Again, never be the first, and never be the last to use a new drug. Looks like the jury’s still out on this one. Here’s some of a review from Medscape about today’s JAMA article (emphasis added):
April 20, 2005 ? The bad news is getting worse regarding the
natriuretic nesiritide (Natrecor), a medication with both diuretic and
vasodilatory properties that is often given in the treatment of acute
exacerbation of decompensated heart failure.
Earlier research had shown that nesiritide, despite claims, is not
associated with preservation of renal function. Now, in a meta-analysis
published in the April 20 issue of JAMA, investigators report
that patients treated with nesiritide are more likely to die in the 30
days after treatment than are patients treated with noninotrope
therapies used in acute congestive heart failure.

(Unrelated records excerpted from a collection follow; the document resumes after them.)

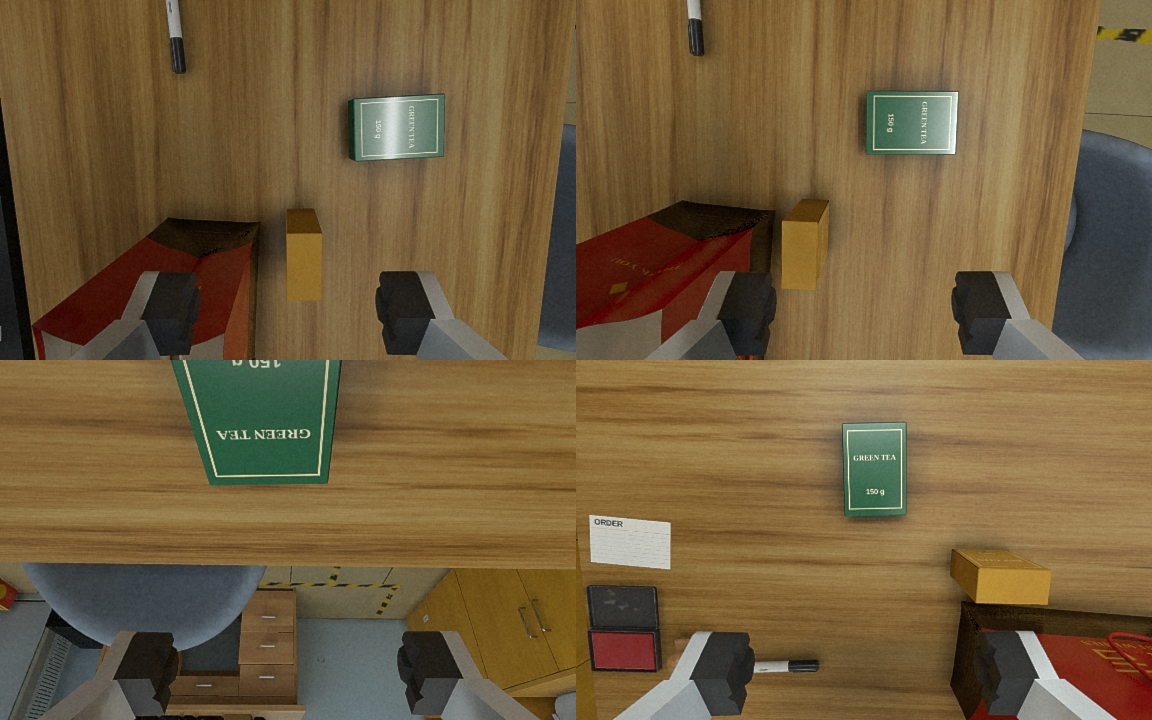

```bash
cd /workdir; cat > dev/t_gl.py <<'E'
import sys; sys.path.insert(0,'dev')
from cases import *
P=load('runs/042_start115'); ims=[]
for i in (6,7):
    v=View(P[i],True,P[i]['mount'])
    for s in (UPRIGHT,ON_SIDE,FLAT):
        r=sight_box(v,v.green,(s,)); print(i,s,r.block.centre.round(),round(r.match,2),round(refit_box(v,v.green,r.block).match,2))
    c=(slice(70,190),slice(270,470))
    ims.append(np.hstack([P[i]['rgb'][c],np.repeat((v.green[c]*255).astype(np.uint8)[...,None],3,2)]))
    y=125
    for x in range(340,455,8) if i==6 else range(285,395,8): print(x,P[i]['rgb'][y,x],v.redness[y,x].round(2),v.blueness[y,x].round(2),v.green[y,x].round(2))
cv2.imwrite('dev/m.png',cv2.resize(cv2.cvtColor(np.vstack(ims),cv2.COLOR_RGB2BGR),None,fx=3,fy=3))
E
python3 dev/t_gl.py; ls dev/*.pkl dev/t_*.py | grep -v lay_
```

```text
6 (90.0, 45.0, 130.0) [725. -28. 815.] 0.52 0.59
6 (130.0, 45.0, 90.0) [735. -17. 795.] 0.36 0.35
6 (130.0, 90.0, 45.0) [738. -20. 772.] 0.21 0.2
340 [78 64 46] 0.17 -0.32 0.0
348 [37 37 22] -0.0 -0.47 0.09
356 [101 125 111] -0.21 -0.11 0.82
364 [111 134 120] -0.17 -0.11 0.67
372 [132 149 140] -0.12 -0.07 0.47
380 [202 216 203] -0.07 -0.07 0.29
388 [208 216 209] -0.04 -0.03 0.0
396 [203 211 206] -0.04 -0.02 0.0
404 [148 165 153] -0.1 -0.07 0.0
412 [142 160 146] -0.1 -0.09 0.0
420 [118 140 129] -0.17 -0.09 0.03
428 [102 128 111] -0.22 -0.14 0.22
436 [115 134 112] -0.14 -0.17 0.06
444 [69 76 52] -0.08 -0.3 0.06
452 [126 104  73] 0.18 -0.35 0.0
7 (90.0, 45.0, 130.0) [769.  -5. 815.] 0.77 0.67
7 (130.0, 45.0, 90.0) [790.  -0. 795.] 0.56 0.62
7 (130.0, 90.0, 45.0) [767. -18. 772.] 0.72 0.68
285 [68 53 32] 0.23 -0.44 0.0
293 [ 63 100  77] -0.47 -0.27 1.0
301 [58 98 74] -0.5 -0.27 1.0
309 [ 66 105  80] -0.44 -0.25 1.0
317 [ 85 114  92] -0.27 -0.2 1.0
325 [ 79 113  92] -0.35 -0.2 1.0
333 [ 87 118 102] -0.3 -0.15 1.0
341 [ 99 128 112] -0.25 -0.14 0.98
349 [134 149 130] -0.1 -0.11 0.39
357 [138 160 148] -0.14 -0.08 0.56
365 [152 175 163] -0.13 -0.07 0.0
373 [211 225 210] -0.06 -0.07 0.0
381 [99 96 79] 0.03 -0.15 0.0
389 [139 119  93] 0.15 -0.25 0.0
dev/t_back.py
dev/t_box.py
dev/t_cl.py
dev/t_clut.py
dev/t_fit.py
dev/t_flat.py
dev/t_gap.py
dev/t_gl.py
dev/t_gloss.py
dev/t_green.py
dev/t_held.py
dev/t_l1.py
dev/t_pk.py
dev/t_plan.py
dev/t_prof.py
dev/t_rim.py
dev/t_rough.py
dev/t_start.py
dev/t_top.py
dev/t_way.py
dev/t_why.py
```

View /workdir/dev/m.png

… The investigators found that
nesiritide-treated patients were 1.74 times more likely to die within
the 30-day window. Among the nesiritide-treated patients, 35 (7.2%)
died in this time period compared with 15 (4.0%) of those treated with
other medications (P = .059). After adjusting for different variables, the risk of death in the nesiritide group increased slightly to 1.80 (P = .057).
And, it turns out it isn’t completely unexpected:
"These results were disappointing but not surprising," Stephen A.
Siegel, MD, said in a phone interview. Dr. Siegel, who was not involved
in the study, is a clinical assistant professor of medicine in the
division of cardiology at the New York University School of Medicine in
New York City.
"The inotropic support concept has never worked," Dr.Siegel pointed
out. "It’s paradoxical, because if the heart is lacking contractility,
it would make sense to give a medication that increases contractility.
However, this treatment approach doesn’t seem to reduce the risk of
Dr. Siegel concluded, "It may be that we need to explores other ways
to treat congestive heart failure, such as the neuronal-hormonal
effect. The definitive answer of how to treat it hasn’t been identified
yet, but considering that inotropes don’t work, this drug class just
may be the wrong way to go."
JAMA. 2005;293:190-195 By
Paula Moyer, MA Freelance Medical Writer
This drug has never caught on in our ED, and when used it’s been at the behest of the cardiologist who admits the patient. Given this, I don’t see that changing.